Réfugiés rwandais en Suisse: la porte de l’asile se referme
La Suisse change de politique à l’égard des réfugiés rwandais. Ceux dont la demande d’asile avait été refusée bénéficiaient jusqu’ici d’un accueil provisoire. Cette pratique est désormais abandonnée, mais les 160 dossiers seront réexaminés un à un.
La Suisse change de politique à l’égard des réfugiés rwandais. Ceux dont la demande d’asile avait été refusée bénéficiaient jusqu’ici d’un accueil provisoire. Cette pratique est désormais abandonnée, mais les 160 dossiers seront réexaminés un à un.
Depuis 1994, année du génocide qui au Rwanda a causé la mort de plusieurs centaines de milliers de personnes et envoyé en exil des centaines de milliers d’autres, quelque 500 Rwandais ont demandé l’asile en Suisse. Un quart d’entre eux environ l’ont obtenu. Mais comme la situation intérieure au Rwanda ne permettait pas d’envisager raisonnablement que les autres puissent s’en retourner chez eux sans danger, on s’est montré compréhensif et les requérants déboutés ont bénéficié d’une autorisation de séjour provisoire.
Entre temps l’Office fédéral des réfugiés (ODR) a refait un état des lieux de ce pays de l’Afrique des Grands Lacs.

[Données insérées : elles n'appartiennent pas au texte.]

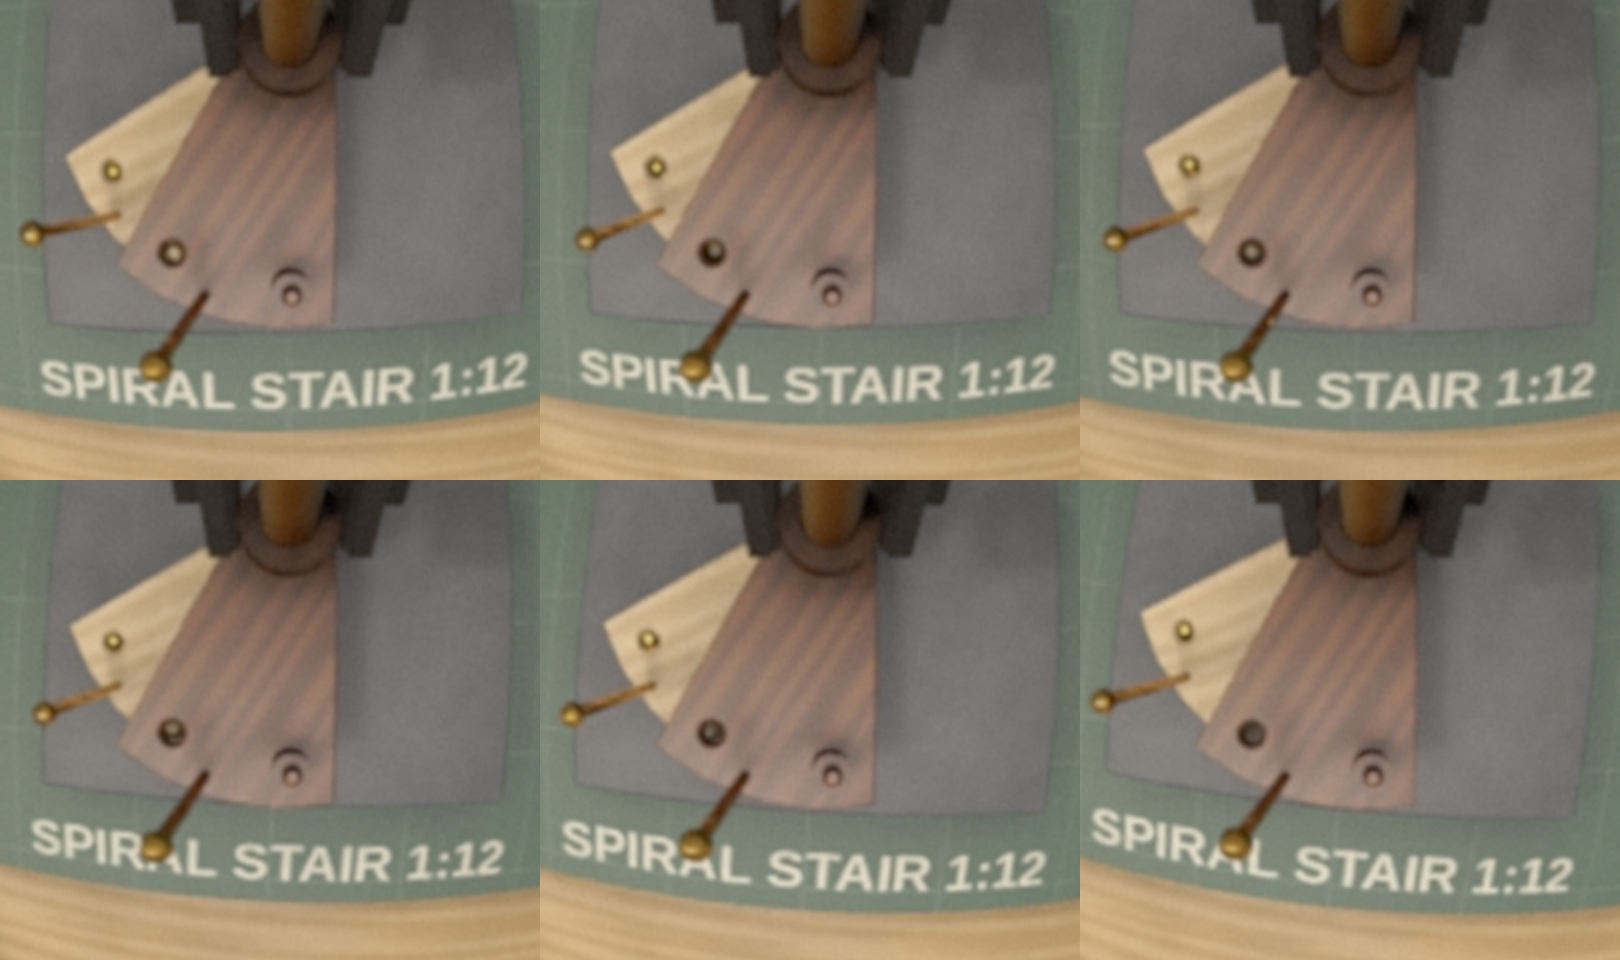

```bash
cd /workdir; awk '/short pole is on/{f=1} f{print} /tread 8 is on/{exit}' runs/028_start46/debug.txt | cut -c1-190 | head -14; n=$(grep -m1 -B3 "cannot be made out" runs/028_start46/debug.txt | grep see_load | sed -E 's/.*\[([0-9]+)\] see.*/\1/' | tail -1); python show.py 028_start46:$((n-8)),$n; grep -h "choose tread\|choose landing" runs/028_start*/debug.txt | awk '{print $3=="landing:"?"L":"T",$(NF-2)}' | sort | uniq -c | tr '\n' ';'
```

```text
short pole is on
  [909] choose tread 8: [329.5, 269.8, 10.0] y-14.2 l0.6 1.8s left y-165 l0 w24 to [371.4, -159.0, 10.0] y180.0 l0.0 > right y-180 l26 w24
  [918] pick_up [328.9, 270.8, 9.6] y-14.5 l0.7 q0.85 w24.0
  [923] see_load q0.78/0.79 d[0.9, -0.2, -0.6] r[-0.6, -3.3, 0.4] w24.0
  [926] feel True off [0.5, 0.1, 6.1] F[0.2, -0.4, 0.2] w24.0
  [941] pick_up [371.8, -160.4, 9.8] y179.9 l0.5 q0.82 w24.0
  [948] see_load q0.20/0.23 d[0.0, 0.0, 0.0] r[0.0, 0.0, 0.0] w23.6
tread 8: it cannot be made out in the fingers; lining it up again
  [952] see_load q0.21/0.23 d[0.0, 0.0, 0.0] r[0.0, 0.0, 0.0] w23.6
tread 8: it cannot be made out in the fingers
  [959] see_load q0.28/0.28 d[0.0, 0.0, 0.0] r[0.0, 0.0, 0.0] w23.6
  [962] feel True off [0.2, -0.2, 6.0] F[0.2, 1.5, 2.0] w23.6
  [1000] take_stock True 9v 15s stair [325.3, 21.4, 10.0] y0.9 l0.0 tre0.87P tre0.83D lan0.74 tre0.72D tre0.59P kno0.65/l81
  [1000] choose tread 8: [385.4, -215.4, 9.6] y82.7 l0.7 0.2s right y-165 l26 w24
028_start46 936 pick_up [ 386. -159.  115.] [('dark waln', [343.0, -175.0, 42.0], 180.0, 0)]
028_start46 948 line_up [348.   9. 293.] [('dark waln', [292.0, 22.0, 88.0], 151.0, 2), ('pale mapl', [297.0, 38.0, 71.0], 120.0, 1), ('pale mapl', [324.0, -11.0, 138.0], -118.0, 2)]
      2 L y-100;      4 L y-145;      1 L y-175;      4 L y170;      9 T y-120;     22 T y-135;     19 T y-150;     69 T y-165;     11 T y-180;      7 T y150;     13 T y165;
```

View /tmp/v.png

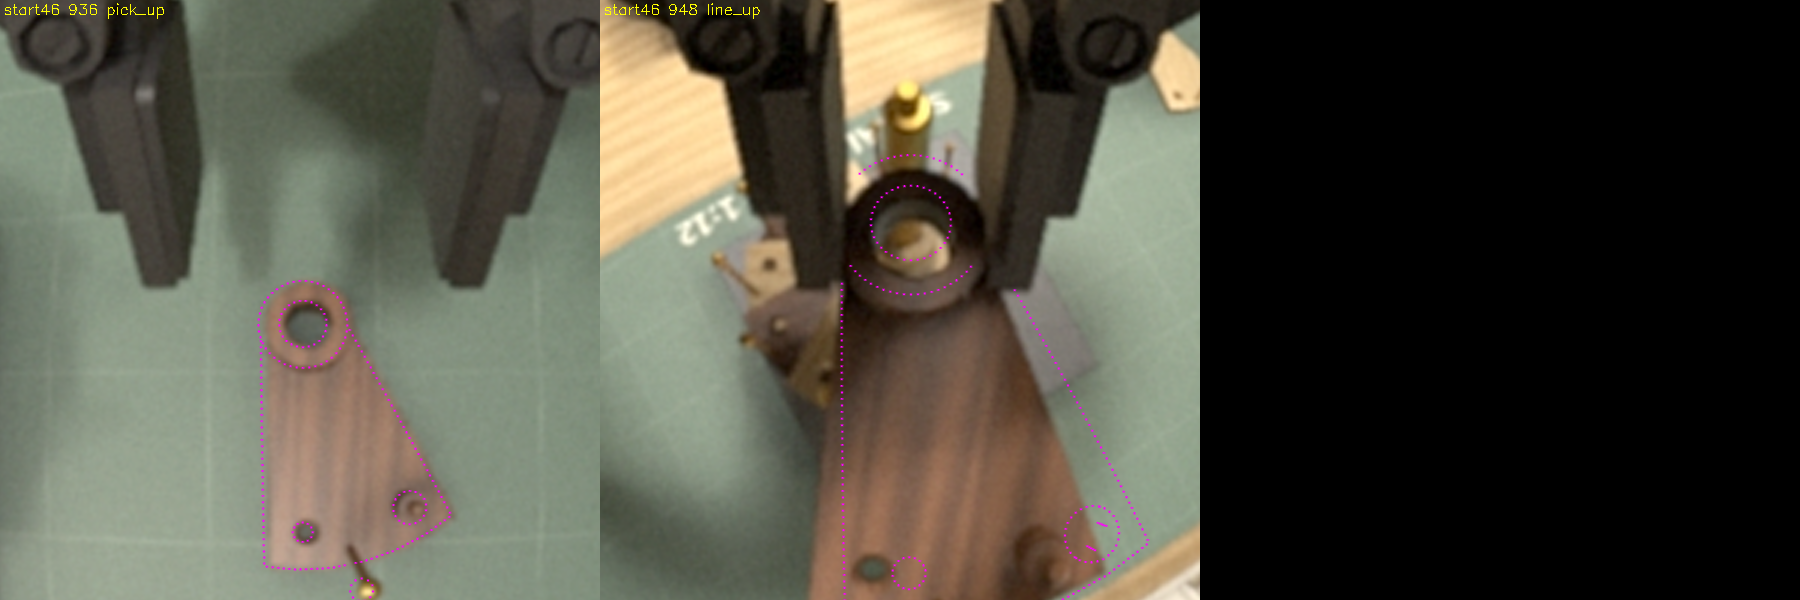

Il en a conclu que cette pratique d’exception pouvait être aujourd’hui abandonnée. L’an dernier, quelque 30’000 Rwandais ont regagné leur terre natale. Ils ont certes été contrôlés par les services d’immigration, mais, précise l’ODR, «aucune organisation humanitaire n’a relevé d’abus dans le cadre de ces interrogatoires de routine». La Suisse estime donc que les conditions cadres de retour au Rwanda sont désormais remplies, au plan administratif et sécuritaire comme au plan de la réinsertion économique et sociale.
Cette décision concerne directement quelque 160 personnes, dont un nombre important d’anciens étudiants qui avaient demandé l’asile au moment où leur autorisation de séjour pour études arrivait à échéance. Dans un premier temps, chacun de ces cas sera réexaminé de manière individuelle. Il ne s’agit donc pas, selon l’ODR, d’une décision de renvoi collectif semblable à celle qui a été appliquée à bon nombre de réfugiés kosovars: ils avaient été hébergés, eux, ensemble et provisoirement. Dans un second temps, la Suisse s’assurera que ces personnes n’encourent pas de risques personnels en regagnant le Rwanda.
Plusieurs pays occidentaux – l’Allemagne et les États-Unis notamment – ont déjà depuis plusieurs mois révisé leurs pratiques dans le même sens. En Belgique et en France par contre, où le nombre de réfugiés rwandais était plus conséquent, le taux d’acceptation des demandes d’asile semble deux ou trois fois plus élevé qu’en Suisse. A l’ODR, on l’explique par les raisons historiques, lointaines ou récentes, qui lient ces deux pays au Rwanda.